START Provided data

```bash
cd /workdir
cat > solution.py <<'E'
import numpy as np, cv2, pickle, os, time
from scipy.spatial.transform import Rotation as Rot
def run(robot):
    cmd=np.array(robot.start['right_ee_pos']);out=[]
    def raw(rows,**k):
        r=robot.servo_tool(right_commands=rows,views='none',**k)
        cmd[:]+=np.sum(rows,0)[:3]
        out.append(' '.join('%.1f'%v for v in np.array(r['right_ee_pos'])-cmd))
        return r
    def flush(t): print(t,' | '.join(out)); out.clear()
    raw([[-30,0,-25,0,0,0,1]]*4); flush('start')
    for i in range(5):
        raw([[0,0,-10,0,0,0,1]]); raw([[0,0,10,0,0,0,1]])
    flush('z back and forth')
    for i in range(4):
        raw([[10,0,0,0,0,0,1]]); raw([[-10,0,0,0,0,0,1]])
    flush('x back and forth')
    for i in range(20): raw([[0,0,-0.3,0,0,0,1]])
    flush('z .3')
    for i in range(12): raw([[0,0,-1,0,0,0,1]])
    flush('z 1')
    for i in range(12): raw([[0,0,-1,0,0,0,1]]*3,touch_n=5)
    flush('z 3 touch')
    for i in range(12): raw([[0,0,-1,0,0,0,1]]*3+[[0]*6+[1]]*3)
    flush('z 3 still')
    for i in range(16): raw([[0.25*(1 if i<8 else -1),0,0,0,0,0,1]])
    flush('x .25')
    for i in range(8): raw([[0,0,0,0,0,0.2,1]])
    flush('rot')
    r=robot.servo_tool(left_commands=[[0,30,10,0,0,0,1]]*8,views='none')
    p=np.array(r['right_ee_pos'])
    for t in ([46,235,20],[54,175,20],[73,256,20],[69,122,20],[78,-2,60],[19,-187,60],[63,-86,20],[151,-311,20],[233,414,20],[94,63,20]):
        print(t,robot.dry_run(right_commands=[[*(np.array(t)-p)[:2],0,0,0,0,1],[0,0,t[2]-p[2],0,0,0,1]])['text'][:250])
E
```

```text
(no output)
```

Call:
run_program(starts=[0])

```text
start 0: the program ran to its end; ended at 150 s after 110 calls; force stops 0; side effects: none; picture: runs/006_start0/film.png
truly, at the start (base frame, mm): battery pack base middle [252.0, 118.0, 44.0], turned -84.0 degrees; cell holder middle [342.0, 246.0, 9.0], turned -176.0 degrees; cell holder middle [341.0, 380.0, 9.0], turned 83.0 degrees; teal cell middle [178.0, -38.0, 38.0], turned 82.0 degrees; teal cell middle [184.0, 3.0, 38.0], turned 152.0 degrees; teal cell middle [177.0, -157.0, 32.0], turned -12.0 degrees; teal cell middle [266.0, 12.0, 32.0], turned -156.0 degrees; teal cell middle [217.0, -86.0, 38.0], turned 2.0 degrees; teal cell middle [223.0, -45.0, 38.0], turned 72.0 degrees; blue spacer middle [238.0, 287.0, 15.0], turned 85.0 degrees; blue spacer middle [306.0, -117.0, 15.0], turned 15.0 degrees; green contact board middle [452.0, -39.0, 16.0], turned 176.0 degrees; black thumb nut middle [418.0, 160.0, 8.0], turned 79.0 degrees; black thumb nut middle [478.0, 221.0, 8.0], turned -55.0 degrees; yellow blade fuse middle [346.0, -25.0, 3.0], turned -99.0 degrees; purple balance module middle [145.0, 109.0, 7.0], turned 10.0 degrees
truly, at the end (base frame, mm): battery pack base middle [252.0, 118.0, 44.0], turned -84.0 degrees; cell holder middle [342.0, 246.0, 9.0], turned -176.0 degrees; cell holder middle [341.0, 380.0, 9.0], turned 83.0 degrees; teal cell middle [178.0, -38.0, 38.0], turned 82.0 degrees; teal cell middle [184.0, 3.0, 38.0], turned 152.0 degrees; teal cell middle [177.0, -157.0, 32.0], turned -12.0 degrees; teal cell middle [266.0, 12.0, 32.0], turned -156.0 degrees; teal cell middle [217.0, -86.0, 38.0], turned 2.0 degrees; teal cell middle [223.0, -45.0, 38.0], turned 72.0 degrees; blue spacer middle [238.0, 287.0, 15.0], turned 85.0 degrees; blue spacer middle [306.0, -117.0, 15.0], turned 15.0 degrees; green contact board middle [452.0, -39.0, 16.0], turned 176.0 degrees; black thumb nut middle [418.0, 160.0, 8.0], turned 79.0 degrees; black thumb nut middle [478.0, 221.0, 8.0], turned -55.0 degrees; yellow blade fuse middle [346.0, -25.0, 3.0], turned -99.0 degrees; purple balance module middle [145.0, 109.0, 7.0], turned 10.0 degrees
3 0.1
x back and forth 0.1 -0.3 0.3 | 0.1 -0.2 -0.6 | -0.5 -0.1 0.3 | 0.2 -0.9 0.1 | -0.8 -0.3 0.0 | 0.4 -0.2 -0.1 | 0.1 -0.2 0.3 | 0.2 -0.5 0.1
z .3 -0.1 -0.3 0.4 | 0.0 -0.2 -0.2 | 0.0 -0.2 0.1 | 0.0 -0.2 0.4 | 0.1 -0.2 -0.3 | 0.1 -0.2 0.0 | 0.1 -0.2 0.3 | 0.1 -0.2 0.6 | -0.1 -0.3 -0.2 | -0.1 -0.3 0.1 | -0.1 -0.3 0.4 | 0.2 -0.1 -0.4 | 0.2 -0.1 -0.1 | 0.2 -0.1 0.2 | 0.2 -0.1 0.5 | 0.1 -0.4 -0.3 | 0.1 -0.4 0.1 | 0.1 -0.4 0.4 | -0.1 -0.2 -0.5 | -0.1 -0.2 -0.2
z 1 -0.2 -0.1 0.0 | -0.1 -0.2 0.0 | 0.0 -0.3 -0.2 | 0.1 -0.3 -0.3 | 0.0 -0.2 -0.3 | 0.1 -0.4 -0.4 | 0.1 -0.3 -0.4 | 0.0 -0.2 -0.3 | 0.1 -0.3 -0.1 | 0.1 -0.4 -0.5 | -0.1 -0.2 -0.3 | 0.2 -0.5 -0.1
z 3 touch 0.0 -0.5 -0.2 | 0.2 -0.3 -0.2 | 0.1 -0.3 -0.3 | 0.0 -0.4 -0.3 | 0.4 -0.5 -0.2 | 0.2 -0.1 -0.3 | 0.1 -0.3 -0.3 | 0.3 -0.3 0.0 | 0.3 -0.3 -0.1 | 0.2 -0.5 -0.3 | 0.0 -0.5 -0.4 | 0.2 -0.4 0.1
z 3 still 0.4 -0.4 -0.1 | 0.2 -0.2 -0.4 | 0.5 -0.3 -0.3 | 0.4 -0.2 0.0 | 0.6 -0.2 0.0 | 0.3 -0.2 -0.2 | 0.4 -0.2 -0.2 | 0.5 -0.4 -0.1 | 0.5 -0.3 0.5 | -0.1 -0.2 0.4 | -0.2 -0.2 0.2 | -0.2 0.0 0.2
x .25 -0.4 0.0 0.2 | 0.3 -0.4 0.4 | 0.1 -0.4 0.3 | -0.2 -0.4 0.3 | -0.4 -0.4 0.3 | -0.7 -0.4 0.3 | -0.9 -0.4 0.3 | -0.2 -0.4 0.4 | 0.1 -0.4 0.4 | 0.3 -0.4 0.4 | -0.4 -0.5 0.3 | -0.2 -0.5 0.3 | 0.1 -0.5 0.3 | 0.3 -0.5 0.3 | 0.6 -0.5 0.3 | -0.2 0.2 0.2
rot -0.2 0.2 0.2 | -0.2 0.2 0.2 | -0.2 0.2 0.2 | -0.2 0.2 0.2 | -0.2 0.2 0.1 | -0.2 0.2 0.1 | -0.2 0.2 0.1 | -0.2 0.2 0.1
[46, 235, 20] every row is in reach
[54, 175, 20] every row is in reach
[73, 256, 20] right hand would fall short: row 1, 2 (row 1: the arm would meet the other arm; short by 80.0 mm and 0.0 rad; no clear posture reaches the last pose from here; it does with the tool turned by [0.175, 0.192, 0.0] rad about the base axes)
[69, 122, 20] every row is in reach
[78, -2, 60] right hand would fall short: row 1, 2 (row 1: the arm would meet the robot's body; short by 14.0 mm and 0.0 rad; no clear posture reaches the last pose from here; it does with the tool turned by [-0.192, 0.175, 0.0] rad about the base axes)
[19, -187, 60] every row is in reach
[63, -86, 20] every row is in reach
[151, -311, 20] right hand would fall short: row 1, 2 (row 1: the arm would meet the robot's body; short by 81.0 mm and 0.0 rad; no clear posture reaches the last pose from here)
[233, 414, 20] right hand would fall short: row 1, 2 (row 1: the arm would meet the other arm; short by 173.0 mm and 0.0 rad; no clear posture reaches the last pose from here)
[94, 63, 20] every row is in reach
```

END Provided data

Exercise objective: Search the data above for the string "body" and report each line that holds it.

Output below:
[78, -2, 60] right hand would fall short: row 1, 2 (row 1: the arm would meet the robot's body; short by 14.0 mm and 0.0 rad; no clear posture reaches the last pose from here; it does with the tool turned by [-0.192, 0.175, 0.0] rad about the base axes)
[151, -311, 20] right hand would fall short: row 1, 2 (row 1: the arm would meet the robot's body; short by 81.0 mm and 0.0 rad; no clear posture reaches the last pose from here)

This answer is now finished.